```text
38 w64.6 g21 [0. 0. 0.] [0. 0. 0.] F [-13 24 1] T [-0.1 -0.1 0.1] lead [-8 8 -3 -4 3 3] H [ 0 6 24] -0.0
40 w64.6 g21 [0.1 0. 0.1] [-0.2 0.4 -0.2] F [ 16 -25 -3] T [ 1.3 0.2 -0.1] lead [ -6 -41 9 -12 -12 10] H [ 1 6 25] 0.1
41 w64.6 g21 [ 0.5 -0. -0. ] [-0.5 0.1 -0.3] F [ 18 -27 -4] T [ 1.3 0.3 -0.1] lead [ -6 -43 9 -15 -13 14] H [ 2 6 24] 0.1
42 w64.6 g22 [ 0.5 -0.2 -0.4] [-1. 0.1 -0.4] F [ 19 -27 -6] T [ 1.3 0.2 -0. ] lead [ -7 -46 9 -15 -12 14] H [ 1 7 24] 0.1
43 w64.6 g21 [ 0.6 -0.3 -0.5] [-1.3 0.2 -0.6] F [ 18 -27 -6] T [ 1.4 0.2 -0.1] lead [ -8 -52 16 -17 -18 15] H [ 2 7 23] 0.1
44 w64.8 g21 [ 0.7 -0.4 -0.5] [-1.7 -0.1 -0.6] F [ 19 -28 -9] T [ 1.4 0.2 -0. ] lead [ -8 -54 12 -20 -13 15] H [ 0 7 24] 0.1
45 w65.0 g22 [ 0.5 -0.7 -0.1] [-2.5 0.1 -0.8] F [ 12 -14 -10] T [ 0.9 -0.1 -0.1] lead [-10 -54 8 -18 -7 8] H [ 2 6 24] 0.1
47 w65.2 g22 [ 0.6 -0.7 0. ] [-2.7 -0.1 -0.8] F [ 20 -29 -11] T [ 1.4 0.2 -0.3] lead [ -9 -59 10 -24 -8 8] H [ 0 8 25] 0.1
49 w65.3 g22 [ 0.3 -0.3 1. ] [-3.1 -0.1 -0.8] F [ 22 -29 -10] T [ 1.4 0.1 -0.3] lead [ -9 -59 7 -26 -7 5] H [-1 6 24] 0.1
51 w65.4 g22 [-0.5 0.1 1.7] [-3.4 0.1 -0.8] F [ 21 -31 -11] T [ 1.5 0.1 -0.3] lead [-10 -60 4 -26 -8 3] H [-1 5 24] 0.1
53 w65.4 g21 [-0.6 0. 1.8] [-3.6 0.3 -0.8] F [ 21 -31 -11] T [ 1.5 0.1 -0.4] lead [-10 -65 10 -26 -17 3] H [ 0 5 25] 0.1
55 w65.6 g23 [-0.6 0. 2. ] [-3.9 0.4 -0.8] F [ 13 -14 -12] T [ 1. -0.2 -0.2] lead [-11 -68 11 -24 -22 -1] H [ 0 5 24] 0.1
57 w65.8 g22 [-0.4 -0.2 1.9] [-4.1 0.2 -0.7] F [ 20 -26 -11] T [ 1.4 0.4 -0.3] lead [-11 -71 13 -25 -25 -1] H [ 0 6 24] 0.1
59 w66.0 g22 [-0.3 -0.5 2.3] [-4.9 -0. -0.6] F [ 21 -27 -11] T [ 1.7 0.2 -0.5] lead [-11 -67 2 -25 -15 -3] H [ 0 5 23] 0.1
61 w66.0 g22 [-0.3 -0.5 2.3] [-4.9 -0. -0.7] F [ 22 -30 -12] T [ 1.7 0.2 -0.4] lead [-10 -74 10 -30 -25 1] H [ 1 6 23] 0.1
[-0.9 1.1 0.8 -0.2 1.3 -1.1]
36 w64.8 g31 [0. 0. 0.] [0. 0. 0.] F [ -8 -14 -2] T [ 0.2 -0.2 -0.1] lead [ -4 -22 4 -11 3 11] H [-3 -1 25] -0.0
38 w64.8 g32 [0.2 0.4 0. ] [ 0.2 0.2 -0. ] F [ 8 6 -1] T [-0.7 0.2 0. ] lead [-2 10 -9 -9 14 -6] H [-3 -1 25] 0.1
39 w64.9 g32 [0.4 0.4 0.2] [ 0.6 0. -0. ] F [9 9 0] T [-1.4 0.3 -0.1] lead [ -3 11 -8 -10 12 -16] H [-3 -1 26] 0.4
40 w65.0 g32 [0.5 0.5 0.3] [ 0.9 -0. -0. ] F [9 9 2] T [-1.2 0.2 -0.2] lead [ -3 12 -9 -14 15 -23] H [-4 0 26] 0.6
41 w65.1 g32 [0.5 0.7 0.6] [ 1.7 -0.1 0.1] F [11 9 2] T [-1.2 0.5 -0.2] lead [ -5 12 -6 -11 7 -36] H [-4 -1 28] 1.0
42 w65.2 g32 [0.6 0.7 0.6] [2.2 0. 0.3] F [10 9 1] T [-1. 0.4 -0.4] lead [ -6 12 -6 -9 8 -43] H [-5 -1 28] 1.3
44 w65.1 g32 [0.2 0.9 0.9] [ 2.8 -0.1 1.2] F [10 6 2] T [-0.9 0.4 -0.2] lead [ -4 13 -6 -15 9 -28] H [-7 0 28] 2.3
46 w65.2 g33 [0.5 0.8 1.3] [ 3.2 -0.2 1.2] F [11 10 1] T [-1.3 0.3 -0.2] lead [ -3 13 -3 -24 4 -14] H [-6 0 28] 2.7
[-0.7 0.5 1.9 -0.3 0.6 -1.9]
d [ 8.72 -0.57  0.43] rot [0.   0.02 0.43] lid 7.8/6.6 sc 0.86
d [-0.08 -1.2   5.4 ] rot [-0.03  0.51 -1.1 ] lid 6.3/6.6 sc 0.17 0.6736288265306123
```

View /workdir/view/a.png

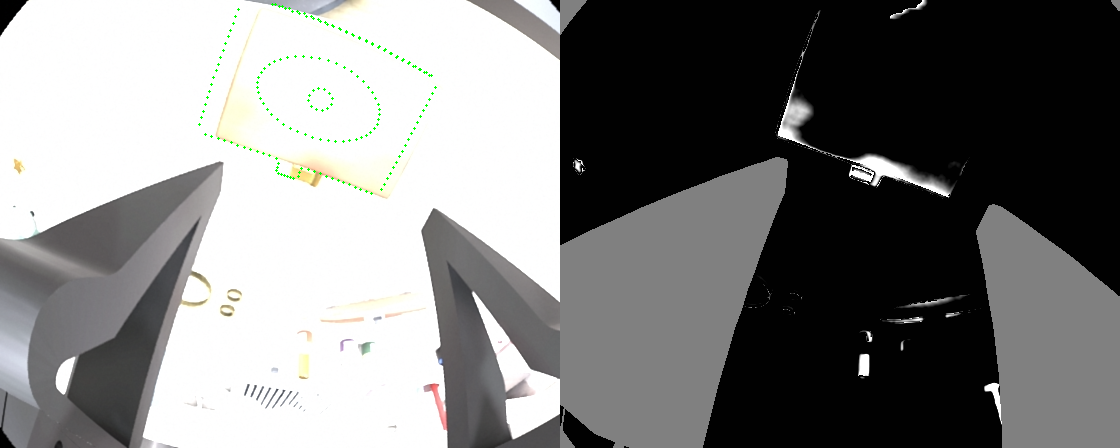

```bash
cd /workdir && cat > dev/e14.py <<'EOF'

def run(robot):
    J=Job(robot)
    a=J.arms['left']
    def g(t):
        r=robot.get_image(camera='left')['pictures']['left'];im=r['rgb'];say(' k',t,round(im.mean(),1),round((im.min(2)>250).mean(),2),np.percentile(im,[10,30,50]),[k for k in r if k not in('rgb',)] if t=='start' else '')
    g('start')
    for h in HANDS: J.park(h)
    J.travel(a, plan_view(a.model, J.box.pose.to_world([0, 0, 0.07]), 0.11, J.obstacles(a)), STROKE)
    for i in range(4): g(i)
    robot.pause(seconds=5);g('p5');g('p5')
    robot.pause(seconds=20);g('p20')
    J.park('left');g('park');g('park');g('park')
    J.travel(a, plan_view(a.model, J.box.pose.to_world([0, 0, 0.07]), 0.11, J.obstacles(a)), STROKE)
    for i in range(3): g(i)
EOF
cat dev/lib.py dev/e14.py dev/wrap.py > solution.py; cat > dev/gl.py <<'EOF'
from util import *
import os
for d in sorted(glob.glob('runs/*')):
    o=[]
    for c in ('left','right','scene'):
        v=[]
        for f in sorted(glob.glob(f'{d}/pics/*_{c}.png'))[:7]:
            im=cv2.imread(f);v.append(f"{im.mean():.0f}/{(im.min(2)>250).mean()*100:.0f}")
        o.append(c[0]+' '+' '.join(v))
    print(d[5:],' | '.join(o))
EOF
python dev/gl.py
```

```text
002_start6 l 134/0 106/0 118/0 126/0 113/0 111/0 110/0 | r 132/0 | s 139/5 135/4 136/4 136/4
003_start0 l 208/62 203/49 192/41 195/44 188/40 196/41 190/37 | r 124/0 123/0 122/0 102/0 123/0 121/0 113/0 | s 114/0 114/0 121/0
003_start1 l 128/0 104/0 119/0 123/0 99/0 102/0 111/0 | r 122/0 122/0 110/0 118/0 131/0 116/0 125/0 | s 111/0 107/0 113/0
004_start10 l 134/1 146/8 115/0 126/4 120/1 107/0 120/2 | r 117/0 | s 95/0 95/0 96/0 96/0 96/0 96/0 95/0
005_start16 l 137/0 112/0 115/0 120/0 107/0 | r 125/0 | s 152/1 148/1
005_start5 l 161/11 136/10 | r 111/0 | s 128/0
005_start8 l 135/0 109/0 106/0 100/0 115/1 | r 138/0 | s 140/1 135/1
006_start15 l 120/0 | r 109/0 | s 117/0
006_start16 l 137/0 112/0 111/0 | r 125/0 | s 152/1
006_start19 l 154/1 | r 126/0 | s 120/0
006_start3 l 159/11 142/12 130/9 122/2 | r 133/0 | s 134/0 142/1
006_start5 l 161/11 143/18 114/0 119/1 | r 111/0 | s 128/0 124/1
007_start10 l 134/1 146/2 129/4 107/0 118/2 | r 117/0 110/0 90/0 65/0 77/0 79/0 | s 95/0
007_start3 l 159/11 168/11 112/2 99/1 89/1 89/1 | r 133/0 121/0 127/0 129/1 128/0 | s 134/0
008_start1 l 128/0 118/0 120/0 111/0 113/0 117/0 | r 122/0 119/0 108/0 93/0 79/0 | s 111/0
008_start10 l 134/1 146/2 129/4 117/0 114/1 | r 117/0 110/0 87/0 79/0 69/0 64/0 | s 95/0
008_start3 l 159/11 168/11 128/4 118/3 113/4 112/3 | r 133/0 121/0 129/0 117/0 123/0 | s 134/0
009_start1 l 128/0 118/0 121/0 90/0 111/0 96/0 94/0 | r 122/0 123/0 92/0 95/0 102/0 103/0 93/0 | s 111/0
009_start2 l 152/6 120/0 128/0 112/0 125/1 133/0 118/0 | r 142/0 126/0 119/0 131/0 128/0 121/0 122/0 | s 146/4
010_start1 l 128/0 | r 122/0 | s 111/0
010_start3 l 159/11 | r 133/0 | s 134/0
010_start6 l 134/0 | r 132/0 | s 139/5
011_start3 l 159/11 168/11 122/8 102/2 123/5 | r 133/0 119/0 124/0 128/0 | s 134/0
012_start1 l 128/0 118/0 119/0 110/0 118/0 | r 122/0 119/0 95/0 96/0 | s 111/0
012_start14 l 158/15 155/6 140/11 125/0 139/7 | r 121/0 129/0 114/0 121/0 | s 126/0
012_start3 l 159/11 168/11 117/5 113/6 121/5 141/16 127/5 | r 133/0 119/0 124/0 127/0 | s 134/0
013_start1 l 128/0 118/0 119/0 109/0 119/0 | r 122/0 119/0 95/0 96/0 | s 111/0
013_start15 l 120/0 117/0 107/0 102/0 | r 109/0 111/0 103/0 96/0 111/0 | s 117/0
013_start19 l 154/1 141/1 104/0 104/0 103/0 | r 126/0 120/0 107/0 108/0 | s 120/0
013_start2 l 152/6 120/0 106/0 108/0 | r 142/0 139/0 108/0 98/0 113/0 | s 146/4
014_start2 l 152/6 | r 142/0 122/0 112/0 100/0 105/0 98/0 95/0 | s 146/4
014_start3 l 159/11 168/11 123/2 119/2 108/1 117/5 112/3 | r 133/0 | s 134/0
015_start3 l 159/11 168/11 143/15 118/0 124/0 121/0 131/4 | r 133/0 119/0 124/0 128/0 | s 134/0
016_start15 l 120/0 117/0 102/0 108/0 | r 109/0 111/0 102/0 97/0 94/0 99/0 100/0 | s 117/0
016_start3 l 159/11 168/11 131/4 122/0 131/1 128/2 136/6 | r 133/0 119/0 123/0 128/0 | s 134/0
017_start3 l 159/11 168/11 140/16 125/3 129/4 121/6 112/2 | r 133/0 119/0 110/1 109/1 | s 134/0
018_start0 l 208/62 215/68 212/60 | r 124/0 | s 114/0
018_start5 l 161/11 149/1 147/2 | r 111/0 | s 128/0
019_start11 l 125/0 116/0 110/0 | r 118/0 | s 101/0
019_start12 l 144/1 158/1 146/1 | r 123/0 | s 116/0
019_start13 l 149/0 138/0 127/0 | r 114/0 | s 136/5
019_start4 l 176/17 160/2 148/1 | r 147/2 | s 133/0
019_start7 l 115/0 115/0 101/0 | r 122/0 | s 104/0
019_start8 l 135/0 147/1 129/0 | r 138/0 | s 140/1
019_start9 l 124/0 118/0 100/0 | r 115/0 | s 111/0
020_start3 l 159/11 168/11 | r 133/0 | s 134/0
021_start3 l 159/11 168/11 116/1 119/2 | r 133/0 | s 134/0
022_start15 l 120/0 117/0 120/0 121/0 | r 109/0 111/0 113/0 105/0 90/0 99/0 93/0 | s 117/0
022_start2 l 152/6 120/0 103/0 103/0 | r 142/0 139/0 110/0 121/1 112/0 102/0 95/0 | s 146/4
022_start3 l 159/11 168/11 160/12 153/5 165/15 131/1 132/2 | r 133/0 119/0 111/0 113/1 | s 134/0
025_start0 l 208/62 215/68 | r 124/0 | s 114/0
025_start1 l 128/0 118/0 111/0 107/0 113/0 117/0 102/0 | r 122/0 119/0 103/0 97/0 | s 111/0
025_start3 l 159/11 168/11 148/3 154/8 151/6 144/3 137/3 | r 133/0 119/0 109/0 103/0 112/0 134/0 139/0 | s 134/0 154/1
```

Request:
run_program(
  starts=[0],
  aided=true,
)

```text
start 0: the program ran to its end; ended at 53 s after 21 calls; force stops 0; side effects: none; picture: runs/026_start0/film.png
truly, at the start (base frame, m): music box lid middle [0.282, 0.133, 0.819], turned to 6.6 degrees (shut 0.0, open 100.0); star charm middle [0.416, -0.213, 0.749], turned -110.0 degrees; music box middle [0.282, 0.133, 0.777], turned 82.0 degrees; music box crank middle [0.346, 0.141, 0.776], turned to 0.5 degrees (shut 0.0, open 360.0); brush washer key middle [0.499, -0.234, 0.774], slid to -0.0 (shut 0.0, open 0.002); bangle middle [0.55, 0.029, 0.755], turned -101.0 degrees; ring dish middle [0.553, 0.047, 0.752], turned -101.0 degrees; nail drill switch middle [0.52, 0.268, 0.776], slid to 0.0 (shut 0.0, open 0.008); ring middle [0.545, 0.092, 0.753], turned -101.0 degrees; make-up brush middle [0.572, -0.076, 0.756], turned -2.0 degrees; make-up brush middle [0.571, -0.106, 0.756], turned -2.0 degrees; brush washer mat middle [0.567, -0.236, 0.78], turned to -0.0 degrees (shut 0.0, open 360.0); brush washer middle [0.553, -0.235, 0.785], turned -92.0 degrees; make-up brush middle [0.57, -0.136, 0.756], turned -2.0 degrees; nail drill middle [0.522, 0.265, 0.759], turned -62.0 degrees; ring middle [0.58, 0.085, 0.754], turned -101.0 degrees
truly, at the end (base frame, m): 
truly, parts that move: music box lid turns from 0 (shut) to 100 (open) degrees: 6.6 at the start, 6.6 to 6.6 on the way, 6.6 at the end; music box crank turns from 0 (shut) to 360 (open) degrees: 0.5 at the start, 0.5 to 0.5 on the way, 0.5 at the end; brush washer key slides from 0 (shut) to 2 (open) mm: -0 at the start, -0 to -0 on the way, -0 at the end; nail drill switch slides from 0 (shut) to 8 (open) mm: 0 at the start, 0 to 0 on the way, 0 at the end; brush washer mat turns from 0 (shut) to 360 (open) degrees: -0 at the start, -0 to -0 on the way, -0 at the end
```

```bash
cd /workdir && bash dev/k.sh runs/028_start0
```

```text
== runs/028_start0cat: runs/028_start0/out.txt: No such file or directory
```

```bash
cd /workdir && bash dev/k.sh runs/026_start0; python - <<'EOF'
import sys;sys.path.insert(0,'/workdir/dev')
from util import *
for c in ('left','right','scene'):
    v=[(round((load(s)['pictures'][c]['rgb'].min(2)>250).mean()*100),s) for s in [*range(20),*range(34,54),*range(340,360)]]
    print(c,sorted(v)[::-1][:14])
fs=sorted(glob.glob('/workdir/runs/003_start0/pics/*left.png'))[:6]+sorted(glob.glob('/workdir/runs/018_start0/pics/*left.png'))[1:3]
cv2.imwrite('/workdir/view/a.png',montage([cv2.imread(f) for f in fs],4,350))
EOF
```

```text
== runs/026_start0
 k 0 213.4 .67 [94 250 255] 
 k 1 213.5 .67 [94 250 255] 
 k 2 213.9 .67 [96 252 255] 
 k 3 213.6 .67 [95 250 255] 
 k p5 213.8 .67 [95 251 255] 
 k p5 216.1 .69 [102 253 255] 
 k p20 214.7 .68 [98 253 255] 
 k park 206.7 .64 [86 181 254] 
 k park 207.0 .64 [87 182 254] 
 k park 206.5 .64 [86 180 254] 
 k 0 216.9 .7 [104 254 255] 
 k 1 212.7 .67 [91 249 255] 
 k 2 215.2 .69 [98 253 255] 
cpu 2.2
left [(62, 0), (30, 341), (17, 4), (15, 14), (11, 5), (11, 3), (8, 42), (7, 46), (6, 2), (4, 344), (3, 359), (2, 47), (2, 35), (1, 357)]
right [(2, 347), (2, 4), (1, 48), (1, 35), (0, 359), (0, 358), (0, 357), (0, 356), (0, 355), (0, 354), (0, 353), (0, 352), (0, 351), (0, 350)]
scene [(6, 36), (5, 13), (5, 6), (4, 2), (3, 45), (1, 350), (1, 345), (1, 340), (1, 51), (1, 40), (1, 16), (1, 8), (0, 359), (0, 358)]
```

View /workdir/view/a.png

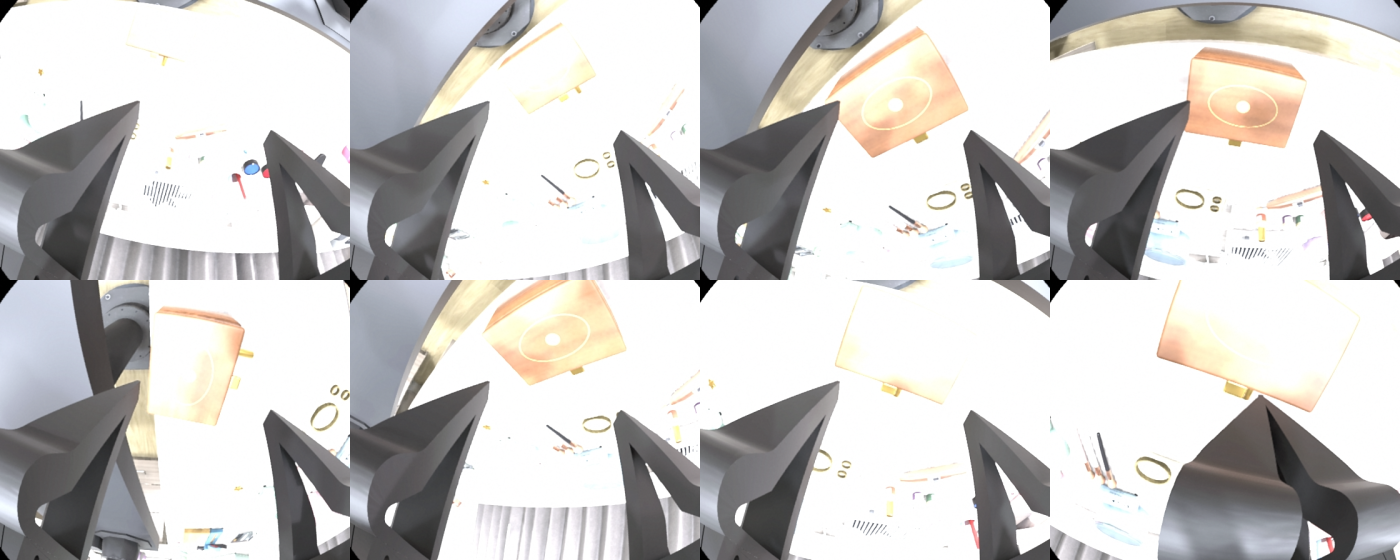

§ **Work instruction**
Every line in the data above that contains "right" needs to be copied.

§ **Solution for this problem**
    for c in ('left','right','scene'):
for c in ('left','right','scene'):
right [(2, 347), (2, 4), (1, 48), (1, 35), (0, 359), (0, 358), (0, 357), (0, 356), (0, 355), (0, 354), (0, 353), (0, 352), (0, 351), (0, 350)]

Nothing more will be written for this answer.